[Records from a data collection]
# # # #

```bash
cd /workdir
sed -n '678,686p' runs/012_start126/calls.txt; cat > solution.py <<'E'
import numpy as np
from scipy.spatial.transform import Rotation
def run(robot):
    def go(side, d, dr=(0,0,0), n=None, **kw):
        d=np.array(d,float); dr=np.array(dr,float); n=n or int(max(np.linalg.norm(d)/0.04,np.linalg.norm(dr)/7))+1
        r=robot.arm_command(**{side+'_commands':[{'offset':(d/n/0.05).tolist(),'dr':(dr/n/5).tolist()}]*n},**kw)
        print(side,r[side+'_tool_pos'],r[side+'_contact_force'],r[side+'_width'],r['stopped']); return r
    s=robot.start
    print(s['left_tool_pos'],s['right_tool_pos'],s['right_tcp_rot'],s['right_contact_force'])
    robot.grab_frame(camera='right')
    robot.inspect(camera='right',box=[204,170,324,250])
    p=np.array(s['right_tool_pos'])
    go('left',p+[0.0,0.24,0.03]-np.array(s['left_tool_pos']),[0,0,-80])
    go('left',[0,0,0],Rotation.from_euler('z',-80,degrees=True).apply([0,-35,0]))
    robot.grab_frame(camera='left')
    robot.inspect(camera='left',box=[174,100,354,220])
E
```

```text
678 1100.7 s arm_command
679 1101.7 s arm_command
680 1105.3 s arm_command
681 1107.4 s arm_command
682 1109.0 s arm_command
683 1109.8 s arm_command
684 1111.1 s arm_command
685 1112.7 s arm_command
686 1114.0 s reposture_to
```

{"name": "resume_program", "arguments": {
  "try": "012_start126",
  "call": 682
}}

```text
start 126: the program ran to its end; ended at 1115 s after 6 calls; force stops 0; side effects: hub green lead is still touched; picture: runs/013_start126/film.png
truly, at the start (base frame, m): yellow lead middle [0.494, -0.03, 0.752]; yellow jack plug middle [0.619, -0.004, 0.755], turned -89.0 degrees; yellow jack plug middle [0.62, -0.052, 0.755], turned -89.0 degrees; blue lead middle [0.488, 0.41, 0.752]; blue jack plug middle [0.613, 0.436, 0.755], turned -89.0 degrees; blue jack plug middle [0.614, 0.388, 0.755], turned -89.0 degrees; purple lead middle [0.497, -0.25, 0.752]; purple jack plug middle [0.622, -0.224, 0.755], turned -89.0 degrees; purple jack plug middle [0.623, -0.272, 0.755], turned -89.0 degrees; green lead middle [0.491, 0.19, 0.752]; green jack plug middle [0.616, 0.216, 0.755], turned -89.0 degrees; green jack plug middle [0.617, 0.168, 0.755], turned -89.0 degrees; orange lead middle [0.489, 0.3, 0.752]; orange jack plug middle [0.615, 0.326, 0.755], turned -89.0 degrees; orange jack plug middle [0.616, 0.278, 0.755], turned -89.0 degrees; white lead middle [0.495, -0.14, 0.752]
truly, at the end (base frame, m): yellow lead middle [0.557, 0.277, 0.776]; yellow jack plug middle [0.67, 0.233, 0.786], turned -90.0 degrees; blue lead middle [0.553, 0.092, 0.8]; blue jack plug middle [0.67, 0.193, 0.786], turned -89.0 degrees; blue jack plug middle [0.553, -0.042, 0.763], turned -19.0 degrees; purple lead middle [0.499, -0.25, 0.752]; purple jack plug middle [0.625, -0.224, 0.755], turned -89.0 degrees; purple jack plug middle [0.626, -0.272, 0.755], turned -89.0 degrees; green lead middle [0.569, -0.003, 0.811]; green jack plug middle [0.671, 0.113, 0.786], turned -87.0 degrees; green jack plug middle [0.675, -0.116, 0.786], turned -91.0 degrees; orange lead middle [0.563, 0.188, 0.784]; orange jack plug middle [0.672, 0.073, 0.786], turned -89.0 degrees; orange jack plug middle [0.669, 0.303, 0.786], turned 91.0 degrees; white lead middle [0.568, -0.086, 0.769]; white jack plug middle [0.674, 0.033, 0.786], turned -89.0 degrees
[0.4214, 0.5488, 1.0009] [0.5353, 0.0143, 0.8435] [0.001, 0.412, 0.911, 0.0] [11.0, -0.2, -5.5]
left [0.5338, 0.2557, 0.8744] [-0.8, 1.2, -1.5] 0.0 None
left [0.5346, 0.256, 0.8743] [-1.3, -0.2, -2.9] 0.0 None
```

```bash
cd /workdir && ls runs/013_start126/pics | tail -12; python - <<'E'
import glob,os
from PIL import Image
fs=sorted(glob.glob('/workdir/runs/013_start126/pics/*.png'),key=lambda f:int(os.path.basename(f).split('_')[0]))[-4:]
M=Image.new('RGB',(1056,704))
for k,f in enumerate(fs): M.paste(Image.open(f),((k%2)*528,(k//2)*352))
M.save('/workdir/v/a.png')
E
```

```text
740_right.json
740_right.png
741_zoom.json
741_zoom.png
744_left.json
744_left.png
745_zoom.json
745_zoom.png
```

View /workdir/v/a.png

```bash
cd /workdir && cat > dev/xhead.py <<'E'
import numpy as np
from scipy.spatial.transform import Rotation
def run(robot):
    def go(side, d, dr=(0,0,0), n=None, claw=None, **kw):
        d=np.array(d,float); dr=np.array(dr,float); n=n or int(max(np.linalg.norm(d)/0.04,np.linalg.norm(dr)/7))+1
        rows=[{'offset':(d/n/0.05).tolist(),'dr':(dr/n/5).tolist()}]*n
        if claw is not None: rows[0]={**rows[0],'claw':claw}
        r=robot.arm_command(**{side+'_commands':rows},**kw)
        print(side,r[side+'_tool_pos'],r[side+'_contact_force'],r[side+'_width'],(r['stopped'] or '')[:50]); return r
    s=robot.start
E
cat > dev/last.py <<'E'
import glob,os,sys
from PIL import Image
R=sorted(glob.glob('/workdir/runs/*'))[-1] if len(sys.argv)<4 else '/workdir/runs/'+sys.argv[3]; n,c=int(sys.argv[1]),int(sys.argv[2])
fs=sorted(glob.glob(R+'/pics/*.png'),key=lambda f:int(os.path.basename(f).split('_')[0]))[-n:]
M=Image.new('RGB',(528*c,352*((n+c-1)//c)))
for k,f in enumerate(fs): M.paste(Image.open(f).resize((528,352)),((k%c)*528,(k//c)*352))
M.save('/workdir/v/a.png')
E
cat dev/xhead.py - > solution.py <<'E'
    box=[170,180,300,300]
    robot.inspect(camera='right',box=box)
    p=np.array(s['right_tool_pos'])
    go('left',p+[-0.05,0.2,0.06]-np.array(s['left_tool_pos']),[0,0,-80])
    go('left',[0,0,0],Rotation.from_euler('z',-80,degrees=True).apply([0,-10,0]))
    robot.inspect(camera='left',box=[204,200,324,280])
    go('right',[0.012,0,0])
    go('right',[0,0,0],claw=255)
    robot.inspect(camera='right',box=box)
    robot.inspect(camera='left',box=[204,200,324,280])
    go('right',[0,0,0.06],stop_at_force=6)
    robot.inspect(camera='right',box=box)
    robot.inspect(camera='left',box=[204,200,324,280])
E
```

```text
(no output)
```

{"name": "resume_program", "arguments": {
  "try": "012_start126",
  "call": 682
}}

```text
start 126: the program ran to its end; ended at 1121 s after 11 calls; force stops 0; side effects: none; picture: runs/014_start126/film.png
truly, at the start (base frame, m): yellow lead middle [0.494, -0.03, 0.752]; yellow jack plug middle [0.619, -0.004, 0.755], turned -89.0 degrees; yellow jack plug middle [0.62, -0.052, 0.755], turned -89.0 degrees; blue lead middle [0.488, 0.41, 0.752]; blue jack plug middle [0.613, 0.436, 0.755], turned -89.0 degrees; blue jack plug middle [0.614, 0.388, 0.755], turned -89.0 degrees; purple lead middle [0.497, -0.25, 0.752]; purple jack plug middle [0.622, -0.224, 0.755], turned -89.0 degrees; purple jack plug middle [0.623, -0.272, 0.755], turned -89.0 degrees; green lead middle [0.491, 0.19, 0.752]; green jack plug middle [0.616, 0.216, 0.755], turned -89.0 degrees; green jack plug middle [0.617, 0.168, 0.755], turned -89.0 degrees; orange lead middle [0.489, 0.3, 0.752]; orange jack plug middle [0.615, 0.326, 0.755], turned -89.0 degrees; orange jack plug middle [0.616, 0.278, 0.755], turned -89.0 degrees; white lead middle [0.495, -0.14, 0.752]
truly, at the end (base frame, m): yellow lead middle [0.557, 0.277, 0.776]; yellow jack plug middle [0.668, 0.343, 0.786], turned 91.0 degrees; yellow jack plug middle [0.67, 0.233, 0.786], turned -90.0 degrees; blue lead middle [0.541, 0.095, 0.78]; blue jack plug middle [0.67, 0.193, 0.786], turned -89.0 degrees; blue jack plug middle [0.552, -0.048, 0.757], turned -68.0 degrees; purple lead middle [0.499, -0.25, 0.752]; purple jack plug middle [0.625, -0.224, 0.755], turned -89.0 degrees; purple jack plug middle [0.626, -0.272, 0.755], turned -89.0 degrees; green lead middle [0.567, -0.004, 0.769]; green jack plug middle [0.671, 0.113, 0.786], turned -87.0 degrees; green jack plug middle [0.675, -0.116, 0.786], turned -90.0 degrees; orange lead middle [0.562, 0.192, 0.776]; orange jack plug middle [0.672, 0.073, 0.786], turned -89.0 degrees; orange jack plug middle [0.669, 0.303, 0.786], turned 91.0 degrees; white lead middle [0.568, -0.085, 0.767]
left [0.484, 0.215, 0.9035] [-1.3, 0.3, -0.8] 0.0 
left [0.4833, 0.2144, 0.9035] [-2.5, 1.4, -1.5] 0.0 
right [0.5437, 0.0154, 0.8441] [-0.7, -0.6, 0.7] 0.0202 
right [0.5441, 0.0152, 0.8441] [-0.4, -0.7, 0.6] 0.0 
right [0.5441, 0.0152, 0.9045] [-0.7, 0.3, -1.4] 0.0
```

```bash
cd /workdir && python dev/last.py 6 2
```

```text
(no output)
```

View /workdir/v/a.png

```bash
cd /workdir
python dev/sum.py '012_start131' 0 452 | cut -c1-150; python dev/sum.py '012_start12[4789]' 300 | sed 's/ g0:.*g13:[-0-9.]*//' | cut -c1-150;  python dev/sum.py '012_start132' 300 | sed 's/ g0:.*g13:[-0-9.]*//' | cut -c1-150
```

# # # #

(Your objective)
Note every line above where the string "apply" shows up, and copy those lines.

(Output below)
    go('left',[0,0,0],Rotation.from_euler('z',-80,degrees=True).apply([0,-35,0]))
    go('left',[0,0,0],Rotation.from_euler('z',-80,degrees=True).apply([0,-10,0]))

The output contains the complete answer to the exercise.